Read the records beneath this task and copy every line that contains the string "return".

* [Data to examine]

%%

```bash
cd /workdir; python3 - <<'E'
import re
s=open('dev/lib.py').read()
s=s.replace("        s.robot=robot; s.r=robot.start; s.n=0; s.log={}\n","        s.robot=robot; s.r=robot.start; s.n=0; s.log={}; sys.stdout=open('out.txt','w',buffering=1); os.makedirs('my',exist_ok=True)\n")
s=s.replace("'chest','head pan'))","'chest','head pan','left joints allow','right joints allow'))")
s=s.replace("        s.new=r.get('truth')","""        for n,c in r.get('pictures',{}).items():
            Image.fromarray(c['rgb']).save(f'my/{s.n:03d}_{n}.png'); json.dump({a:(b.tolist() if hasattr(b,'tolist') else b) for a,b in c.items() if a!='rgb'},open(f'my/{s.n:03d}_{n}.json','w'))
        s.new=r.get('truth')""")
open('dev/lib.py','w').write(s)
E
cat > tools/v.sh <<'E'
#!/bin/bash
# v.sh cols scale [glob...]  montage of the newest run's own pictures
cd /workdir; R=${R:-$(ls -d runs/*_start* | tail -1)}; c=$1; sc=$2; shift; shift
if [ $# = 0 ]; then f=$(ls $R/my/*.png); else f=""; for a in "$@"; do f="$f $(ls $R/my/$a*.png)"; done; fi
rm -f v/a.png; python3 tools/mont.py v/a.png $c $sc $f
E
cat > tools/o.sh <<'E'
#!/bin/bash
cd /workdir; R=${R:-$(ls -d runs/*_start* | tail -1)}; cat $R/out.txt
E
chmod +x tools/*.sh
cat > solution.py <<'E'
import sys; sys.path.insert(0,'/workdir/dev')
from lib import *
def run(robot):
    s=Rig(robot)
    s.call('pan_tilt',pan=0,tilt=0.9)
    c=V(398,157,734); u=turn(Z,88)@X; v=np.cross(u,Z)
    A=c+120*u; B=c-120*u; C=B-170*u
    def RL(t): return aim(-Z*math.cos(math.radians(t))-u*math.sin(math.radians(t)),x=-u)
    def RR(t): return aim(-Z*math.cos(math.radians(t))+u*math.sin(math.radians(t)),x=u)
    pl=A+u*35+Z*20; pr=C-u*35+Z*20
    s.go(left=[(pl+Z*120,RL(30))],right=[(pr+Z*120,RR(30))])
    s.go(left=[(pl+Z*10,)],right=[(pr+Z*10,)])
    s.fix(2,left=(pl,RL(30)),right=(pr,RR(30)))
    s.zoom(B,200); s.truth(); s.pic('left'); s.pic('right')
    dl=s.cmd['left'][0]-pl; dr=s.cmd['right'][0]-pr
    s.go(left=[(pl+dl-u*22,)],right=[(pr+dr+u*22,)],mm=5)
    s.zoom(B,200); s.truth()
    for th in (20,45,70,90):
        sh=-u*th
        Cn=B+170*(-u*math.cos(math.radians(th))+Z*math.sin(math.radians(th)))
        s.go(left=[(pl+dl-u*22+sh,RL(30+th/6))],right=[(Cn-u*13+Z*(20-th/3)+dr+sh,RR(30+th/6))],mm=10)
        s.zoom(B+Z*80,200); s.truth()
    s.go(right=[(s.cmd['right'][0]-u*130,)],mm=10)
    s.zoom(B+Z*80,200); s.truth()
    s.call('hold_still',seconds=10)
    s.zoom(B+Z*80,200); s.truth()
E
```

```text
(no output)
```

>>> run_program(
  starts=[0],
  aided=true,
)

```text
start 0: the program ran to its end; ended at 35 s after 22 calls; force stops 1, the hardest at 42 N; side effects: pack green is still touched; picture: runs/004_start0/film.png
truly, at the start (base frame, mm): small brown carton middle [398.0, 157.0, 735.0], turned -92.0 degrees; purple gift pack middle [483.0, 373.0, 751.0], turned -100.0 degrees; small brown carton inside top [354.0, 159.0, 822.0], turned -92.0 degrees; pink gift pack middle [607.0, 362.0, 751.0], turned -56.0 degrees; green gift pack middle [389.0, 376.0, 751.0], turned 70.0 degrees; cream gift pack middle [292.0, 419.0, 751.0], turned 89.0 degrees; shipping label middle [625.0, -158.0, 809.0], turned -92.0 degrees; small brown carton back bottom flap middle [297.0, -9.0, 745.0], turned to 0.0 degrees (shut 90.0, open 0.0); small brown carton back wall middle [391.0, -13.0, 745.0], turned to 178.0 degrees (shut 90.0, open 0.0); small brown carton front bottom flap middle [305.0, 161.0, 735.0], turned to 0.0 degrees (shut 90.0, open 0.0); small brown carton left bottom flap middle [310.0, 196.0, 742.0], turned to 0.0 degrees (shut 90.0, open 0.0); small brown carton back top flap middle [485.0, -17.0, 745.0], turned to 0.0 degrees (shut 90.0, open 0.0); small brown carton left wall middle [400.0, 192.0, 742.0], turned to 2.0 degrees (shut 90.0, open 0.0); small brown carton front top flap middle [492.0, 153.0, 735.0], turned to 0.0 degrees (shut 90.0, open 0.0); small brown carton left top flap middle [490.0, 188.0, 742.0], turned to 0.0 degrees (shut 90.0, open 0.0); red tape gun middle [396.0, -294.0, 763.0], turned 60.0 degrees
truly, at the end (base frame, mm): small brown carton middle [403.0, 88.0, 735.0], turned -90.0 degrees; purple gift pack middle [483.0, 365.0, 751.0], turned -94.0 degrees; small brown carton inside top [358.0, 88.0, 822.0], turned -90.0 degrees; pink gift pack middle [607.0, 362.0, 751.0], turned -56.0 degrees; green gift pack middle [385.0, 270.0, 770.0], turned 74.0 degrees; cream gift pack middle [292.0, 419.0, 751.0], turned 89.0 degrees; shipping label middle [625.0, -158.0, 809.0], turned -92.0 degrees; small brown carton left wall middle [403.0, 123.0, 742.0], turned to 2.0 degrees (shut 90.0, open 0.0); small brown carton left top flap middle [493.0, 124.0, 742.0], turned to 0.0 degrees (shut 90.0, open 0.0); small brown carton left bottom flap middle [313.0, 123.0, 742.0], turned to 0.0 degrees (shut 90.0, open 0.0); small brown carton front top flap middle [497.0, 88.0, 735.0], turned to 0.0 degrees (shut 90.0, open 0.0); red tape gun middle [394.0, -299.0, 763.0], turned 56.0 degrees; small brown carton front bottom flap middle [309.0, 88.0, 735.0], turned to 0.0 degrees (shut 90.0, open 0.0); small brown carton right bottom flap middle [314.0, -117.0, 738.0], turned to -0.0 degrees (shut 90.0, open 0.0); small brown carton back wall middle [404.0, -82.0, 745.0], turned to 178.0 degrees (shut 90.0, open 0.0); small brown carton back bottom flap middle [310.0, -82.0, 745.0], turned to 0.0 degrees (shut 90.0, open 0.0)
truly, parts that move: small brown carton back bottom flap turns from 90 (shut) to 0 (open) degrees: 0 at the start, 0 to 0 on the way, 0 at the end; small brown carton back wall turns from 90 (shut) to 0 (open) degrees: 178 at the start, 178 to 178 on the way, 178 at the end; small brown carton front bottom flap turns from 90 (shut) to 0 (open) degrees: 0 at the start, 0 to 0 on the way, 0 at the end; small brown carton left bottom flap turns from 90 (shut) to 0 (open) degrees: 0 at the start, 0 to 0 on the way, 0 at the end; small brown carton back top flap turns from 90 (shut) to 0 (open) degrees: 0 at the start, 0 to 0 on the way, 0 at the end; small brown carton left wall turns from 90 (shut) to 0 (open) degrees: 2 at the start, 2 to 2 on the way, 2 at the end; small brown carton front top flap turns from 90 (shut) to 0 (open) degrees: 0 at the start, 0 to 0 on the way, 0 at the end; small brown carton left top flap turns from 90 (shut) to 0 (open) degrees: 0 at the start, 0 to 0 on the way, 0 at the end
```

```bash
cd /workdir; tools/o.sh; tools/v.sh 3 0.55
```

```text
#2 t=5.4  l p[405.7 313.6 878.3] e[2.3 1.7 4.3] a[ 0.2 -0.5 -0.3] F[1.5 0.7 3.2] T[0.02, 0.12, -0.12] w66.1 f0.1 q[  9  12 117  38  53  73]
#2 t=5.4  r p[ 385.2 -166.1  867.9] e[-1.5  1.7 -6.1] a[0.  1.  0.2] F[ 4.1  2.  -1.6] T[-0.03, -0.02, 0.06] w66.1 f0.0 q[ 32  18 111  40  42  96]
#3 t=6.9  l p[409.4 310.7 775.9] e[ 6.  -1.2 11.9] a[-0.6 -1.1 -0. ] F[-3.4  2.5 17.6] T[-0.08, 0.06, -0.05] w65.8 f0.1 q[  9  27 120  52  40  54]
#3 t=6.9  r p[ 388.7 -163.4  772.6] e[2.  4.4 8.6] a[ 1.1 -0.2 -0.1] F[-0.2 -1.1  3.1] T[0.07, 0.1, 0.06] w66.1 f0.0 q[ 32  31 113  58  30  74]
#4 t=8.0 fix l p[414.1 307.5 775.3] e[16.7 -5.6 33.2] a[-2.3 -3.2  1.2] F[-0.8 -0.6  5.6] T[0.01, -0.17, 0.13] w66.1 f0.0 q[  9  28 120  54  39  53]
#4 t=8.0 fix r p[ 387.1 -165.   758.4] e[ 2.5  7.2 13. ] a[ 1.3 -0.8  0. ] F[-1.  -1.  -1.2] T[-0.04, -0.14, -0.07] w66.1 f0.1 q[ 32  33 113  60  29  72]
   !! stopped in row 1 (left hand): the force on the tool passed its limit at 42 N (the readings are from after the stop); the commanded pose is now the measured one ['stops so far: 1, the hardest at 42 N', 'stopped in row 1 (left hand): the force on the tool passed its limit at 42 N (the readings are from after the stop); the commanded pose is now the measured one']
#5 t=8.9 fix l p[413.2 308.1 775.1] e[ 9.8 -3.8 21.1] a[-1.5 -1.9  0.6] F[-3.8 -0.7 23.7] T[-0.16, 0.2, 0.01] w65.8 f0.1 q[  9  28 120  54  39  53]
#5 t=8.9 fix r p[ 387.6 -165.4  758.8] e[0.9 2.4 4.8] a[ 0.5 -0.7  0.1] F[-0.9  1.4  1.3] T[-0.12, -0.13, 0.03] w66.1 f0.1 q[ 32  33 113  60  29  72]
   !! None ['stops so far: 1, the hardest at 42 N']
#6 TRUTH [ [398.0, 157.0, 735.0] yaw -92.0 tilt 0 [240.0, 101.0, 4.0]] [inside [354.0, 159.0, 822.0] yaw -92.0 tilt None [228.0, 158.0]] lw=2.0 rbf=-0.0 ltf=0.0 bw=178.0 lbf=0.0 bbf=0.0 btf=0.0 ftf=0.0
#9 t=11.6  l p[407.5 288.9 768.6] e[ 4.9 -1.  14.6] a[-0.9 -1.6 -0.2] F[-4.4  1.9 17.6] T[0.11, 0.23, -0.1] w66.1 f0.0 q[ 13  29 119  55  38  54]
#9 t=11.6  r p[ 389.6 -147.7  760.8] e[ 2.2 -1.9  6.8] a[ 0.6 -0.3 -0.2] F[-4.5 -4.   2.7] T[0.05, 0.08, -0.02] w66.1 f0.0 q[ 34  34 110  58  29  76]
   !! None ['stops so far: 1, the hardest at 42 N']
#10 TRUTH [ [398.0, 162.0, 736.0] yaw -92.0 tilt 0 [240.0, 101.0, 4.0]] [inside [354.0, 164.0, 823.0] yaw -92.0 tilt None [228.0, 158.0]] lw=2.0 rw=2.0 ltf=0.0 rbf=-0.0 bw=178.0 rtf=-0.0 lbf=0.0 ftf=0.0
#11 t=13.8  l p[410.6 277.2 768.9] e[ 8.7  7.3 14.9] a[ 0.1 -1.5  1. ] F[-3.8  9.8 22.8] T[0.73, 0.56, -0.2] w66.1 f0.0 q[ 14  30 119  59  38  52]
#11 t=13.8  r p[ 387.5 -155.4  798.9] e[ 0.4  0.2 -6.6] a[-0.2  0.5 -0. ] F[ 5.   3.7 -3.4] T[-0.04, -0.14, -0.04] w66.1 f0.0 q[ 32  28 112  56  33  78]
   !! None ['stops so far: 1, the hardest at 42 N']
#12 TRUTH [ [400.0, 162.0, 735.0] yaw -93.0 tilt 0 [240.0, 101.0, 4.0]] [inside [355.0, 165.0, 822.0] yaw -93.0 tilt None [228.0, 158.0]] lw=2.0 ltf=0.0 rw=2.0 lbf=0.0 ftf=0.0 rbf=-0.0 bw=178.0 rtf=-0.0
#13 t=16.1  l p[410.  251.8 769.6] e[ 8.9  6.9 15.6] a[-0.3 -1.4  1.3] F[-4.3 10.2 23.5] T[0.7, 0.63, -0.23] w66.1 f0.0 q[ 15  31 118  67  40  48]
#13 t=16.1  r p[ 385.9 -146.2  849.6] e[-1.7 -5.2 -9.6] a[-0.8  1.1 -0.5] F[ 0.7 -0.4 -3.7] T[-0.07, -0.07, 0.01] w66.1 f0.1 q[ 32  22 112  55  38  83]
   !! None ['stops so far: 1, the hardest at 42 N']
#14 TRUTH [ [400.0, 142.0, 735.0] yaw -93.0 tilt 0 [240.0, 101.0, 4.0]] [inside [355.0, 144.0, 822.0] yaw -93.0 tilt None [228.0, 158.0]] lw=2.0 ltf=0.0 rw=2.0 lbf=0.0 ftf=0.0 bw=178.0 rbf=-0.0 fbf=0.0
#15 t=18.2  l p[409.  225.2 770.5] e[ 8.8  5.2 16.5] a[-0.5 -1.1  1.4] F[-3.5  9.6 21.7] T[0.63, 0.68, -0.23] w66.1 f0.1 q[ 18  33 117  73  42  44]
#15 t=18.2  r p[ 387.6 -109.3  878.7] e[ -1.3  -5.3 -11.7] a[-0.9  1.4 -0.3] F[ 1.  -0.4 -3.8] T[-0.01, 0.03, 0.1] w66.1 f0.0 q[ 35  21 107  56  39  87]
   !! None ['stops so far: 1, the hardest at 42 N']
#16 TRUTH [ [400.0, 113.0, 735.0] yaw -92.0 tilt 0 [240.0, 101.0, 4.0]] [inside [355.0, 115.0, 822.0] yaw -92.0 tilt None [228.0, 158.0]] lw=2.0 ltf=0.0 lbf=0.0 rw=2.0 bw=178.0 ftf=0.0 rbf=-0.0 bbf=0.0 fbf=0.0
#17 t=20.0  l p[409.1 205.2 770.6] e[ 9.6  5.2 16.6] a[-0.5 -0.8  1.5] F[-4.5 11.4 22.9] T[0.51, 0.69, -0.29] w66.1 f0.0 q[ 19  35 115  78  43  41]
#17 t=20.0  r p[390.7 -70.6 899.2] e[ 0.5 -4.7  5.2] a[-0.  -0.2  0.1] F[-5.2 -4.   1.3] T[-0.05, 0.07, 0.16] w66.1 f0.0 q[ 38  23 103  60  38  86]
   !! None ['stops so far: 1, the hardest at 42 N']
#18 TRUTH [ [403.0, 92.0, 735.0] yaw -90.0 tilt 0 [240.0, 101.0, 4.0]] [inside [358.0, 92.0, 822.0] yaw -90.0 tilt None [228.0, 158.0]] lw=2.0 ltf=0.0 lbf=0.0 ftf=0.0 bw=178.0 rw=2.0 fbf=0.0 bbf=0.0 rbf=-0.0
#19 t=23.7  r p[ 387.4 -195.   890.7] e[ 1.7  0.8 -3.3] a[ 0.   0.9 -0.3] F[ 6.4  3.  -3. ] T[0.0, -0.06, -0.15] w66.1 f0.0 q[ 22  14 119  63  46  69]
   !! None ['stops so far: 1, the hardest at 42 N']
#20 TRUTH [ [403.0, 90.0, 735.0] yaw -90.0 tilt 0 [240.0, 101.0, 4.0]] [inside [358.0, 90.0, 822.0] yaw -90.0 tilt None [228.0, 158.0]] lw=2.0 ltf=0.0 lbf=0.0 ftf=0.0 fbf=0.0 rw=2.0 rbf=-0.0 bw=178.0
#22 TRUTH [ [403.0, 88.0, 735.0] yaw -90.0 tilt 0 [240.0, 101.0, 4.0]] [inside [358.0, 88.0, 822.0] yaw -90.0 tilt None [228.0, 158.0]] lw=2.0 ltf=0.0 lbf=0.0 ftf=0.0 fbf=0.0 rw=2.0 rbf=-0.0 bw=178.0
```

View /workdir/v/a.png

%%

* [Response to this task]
    def RL(t): return aim(-Z*math.cos(math.radians(t))-u*math.sin(math.radians(t)),x=-u)
    def RR(t): return aim(-Z*math.cos(math.radians(t))+u*math.sin(math.radians(t)),x=u)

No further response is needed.